Eventually, in February 1954, the FDA filed an injunction against Reich to prohibit interstate shipment of orgone accumulators, claiming that orgone energy did not exist. The FDA also called for a ban of Reich’s published literature characterizing it as “labelling for a fraudulent device.” The court granted the injunction in March. While Reich was on a research trip in Arizona, a student of his, without Reich’s knowledge, shipped accumulators from Maine to New York City. In 1956 Reich and the student were arrested for contempt of court for violating the injunction. In May they were convicted. Reich was sentenced to two years in prison, the student a year and a half. While Reich appealed, FDA agents supervised the destruction of accumulators and literature in Rangeley, Maine. In June six tons of Reich’s publications including hardcover books, journals and pamphlets were incinerated, burned, in New York City—a U.S. government act unprecedented in American history.9 Having exhausted all opportunity to appeal the case, Reich was imprisoned in the Lewisburg, Pennsylvania federal penitentiary in March 1957 where, in November of that year, he died of heart failure.
The “political wind-bags” did intrude on his work. If only he could have successfully thrown them out in time.
A Note for the History of Orgonomy Buffs
Reich’s Preface contains many gems of and about orgonomic history not easily found elsewhere including:
• A history of this new Third enlarged Edition of The Mass Psychology of Fascism.

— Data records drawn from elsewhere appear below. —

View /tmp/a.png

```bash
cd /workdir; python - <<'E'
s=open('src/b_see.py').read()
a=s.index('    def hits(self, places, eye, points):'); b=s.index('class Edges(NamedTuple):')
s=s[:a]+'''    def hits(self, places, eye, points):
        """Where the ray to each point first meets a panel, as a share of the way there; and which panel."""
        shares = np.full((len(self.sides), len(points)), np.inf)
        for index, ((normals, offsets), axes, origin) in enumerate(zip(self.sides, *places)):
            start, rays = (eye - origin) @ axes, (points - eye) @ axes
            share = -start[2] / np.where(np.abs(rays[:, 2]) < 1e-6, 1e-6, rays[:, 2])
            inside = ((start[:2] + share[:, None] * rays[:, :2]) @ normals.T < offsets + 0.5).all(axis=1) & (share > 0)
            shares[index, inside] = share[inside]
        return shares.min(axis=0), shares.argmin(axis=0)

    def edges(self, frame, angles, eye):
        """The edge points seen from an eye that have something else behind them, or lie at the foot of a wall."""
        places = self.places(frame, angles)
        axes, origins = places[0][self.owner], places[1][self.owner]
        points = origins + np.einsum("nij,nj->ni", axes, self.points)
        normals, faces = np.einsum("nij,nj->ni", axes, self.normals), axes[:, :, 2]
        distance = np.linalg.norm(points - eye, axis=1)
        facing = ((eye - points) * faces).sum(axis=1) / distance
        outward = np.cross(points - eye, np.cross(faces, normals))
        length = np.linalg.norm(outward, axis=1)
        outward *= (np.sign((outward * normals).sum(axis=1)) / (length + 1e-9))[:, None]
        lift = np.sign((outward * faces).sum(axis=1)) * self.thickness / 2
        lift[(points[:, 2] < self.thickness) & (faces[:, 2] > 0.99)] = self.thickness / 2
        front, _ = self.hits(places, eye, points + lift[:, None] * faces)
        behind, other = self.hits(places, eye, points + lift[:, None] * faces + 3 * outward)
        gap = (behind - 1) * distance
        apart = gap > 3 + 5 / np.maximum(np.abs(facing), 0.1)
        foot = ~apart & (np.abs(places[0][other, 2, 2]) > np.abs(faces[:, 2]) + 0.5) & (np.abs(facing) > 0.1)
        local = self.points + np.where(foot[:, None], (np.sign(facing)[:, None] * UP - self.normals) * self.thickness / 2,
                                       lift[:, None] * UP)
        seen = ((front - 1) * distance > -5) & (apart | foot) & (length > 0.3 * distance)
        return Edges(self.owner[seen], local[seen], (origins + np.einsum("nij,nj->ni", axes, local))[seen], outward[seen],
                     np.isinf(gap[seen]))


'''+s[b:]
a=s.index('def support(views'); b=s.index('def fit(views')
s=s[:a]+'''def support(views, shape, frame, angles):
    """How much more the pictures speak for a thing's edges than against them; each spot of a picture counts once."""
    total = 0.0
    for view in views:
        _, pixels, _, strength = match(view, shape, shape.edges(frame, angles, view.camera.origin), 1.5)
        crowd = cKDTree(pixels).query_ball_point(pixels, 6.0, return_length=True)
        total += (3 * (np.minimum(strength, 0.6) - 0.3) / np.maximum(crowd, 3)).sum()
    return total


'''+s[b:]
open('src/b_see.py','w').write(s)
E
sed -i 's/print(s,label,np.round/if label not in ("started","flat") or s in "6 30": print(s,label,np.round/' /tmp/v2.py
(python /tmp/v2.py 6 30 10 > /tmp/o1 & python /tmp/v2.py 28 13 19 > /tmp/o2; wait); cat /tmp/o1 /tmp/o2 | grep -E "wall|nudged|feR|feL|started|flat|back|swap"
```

• A history of the origin of the concept of work democracy.
• A description of the Communist Party’s antipathy toward Reich’s works, especially the original 1933 edition of The Mass Psychology of Fascism.
• Details of the specific Nazi decrees that banned the early editions of The Mass Psychology of Fascism.
• A historical perspective about past attacks on Reich and the destruction of his books by communists and fascists alike, foreshadowing the later 1954 banning and burning of his books, including this Third Edition of The Mass Psychology of Fascism, by the U.S. government.10
A Final Sweeping Chord and Note of Hope
With his characteristic excitement about his newest discoveries in orgonomy, Reich concludes the Preface with a perspective that encompasses millennia.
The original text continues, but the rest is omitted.